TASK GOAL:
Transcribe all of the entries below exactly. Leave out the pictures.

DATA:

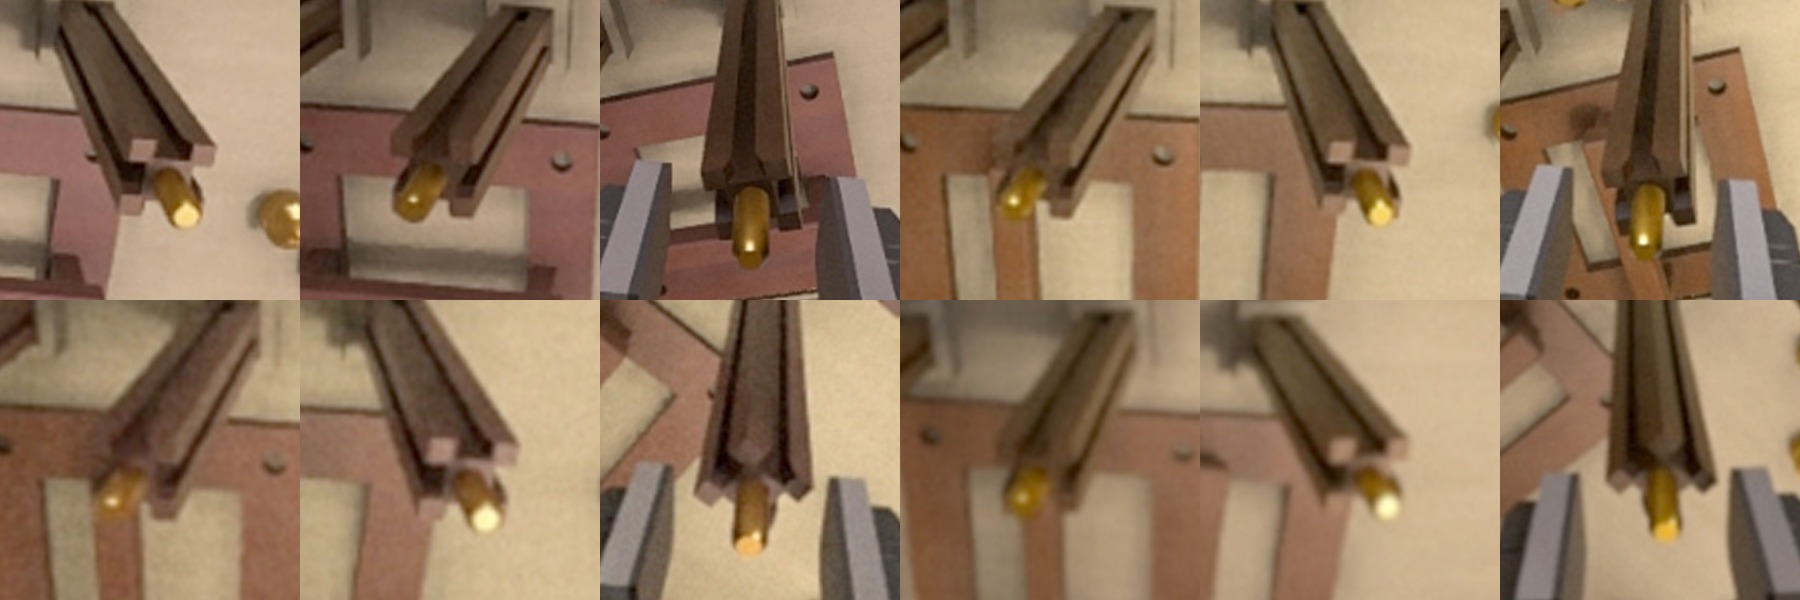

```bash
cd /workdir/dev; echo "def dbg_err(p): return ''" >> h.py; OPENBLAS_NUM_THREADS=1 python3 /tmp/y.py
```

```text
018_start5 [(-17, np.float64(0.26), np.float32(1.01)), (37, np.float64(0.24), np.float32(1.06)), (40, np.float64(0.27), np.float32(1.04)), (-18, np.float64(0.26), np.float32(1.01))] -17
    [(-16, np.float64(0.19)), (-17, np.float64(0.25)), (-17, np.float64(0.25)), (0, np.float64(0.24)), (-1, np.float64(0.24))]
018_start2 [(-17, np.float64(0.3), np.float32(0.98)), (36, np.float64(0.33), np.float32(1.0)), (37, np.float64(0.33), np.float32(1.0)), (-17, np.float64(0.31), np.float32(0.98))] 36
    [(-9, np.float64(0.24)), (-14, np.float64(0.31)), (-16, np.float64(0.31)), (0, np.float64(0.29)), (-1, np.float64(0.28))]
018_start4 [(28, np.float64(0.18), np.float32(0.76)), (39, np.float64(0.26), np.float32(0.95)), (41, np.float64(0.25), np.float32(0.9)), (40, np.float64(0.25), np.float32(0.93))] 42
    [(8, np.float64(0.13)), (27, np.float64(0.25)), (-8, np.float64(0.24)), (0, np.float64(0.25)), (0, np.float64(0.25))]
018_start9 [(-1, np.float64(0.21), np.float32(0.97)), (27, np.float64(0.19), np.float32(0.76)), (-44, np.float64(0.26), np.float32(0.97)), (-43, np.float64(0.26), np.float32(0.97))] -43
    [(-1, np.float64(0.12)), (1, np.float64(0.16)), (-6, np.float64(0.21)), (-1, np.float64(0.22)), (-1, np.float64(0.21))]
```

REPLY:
```bash
cd /workdir/dev; echo "def dbg_err(p): return ''" >> h.py; OPENBLAS_NUM_THREADS=1 python3 /tmp/y.py
```

```text
018_start5 [(-17, np.float64(0.26), np.float32(1.01)), (37, np.float64(0.24), np.float32(1.06)), (40, np.float64(0.27), np.float32(1.04)), (-18, np.float64(0.26), np.float32(1.01))] -17
    [(-16, np.float64(0.19)), (-17, np.float64(0.25)), (-17, np.float64(0.25)), (0, np.float64(0.24)), (-1, np.float64(0.24))]
018_start2 [(-17, np.float64(0.3), np.float32(0.98)), (36, np.float64(0.33), np.float32(1.0)), (37, np.float64(0.33), np.float32(1.0)), (-17, np.float64(0.31), np.float32(0.98))] 36
    [(-9, np.float64(0.24)), (-14, np.float64(0.31)), (-16, np.float64(0.31)), (0, np.float64(0.29)), (-1, np.float64(0.28))]
018_start4 [(28, np.float64(0.18), np.float32(0.76)), (39, np.float64(0.26), np.float32(0.95)), (41, np.float64(0.25), np.float32(0.9)), (40, np.float64(0.25), np.float32(0.93))] 42
    [(8, np.float64(0.13)), (27, np.float64(0.25)), (-8, np.float64(0.24)), (0, np.float64(0.25)), (0, np.float64(0.25))]
018_start9 [(-1, np.float64(0.21), np.float32(0.97)), (27, np.float64(0.19), np.float32(0.76)), (-44, np.float64(0.26), np.float32(0.97)), (-43, np.float64(0.26), np.float32(0.97))] -43
    [(-1, np.float64(0.12)), (1, np.float64(0.16)), (-6, np.float64(0.21)), (-1, np.float64(0.22)), (-1, np.float64(0.21))]
```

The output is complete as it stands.